L’émergence d’un pilote en vrai soutien autour de Max Verstappen pourrait bien être l’une des rares satisfactions de Red Bull Racing en ce début de saison 2026. À Suzuka, Isack Hadjar confirme déjà les espoirs placés en lui, tandis que Yuki Tsunoda apporte un éclairage intéressant sur les effets des nouvelles règles.
Hadjar est-il enfin un coéquipier solide pour Verstappen ? Après plusieurs saisons marquées par les difficultés des seconds pilotes, de Sergio Perez à Tsunoda lui-même, Red Bull semble avoir trouvé une solution crédible avec Hadjar.
Le Français, promu cette année, s’adapte rapidement à son nouvel environnement.
"C’est un défi très difficile, mais en même temps je me sens à ma place," confie-t-il au Japon.
"Max est très rapide, impressionnant, il performe à chaque tour, mais j’essaie de suivre. Je me suis adapté à l’équipe très vite – en fait, je n’ai même pas eu l’impression de changer d’équipe même si l’ambiance est très différente. D’un côté on a Racing Bulls, structure davantage italienne, familiale, et puis de l’autre une équipe beaucoup plus axée sur la gagne."
Son impact immédiat n’a pas échappé à son directeur, Laurent Mekies, qui souligne notamment sa performance en qualifications en Australie.
"Il a eu un premier week-end presque parfait. Pourtant, croyez-moi, il y avait suffisamment de pression sur lui pour rendre cet exploit difficile, mais il a fait un week-end de course quasi parfait. Le vendredi a été très bon, avec de très bons enseignements et une excellente analyse des réglages que nous avons pu répartir entre les voitures. En qualifications, nous avons perdu Max très tôt, et à ce moment-là, tous les regards étaient tournés vers lui. Il aurait pu être plus conservateur, il aurait pu être trop agressif, mais il a tout simplement assuré, plaçant la voiture en troisième position, devant les deux Mercedes et Ferrari, ce qui était probablement légèrement mieux que ce que nous pouvions espérer avec la voiture actuelle."
Même Verstappen reconnaît l’importance d’un tel soutien : "Quand j’ai connu mes problèmes en qualifications, en Australie ou ici, le fait qu’il se place plus haut sur la feuille des temps, c’est exactement ce dont nous avons besoin en tant qu’équipe. J’espère que nous pourrons continuer ainsi."
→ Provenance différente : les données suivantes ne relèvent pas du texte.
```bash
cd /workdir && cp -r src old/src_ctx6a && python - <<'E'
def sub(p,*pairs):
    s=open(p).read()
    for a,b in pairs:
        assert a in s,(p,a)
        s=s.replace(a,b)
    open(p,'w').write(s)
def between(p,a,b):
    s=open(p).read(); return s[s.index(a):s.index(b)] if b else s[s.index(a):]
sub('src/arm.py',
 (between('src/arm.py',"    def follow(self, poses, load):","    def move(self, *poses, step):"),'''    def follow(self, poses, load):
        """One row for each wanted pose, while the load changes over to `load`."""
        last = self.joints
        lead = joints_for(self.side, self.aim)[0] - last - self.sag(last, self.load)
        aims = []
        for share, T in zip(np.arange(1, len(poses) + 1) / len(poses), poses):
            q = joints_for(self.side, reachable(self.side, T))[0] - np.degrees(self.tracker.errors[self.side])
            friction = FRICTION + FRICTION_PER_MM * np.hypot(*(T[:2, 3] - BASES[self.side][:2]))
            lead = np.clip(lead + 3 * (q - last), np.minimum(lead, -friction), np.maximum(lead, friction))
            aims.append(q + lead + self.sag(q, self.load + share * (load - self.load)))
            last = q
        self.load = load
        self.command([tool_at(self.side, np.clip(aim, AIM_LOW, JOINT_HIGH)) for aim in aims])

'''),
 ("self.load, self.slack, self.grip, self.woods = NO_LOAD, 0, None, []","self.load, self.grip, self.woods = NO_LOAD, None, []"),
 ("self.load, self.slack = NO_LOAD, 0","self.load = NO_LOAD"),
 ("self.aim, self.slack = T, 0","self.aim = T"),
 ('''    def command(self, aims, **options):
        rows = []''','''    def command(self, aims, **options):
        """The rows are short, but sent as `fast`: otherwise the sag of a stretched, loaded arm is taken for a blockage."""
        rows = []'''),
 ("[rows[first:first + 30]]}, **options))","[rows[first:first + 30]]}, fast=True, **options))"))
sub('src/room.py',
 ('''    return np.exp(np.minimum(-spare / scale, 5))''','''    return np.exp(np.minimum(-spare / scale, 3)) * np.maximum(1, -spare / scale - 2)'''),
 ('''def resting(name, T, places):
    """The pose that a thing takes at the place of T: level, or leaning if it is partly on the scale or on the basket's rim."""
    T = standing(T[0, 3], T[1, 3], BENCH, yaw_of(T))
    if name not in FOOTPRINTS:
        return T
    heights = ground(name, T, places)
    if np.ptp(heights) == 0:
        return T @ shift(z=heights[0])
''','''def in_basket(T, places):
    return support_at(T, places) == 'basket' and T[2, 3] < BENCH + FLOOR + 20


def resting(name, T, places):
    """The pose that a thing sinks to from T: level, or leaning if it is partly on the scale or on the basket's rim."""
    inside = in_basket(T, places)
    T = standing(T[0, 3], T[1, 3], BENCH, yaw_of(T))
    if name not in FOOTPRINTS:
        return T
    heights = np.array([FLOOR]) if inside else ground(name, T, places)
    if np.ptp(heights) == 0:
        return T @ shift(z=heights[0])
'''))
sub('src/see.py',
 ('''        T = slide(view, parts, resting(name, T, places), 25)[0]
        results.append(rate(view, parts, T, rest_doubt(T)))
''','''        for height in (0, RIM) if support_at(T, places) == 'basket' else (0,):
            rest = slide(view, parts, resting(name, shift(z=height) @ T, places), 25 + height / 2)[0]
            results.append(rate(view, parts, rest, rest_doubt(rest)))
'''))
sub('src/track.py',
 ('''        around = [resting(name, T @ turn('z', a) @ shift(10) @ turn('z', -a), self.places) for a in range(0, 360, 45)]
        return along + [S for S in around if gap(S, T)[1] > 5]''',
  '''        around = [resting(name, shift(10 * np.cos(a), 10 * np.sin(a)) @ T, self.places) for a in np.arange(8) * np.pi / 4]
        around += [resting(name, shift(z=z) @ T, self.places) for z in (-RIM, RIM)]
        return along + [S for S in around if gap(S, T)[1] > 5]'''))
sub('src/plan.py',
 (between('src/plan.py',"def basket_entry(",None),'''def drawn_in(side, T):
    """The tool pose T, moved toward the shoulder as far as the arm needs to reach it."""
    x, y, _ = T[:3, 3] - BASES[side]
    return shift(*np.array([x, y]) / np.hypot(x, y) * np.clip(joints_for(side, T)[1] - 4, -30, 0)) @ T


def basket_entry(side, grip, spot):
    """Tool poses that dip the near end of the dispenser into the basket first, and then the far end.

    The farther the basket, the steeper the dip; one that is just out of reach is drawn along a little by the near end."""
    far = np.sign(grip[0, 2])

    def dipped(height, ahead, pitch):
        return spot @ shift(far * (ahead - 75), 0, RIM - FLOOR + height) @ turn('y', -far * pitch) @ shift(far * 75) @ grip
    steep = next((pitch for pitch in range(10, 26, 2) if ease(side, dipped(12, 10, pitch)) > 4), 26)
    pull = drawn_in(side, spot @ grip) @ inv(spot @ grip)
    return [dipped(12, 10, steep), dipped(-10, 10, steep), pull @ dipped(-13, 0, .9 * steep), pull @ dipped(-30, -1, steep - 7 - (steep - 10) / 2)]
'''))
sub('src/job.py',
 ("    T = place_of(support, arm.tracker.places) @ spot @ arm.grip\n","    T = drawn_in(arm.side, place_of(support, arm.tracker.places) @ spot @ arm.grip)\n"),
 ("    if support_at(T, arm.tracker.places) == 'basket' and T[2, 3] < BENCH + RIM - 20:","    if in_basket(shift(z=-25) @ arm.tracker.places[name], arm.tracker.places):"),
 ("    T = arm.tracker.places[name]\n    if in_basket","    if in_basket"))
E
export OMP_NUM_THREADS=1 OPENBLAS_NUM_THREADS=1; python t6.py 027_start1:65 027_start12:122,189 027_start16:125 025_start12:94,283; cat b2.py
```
Malgré ces motifs de satisfaction, le constat reste préoccupant : la RB22 manque de performance pure en ce début de saison.
Hadjar lui-même ne cache pas les limites actuelles : "En termes de performance, ce n’est pas très différent de ce que j’ai connu chez Racing Bulls," glisse-t-il en souriant. "La voiture n’est pas forcément difficile à piloter, mais nous sommes tout simplement trop lents. Ce n’est pas une monoplace imprévisible et instable comme elle a pu l’être dans le passé."
Dans ce contexte, la pause prévue en avril pourrait jouer un rôle clé : "Ce n’est pas si mal d’avoir une pause en avril, nous pouvons nous concentrer sur l’amélioration de la voiture. Cela pourrait nous faire plus de bien qu’aux autres équipes."
Désormais pilote de réserve, Tsunoda apporte un regard complémentaire après avoir testé la monoplace au simulateur. Et selon lui, les nouvelles règles pourraient naturellement réduire les écarts entre les deux équipiers de Red Bull Racing.
"Je pense qu’il serait difficile de créer un écart significatif entre moi et mon équipier," explique-t-il.
"L’énergie joue un rôle très important en F1 cette année. Même si vous êtes lent dans les virages, il est plus important de compenser ce retard dans les lignes droites."
Un changement profond par rapport aux générations précédentes : "C’est une voiture différente de celles que nous avions jusqu’en 2025. J’ai l’impression que nous sommes dans une catégorie différente."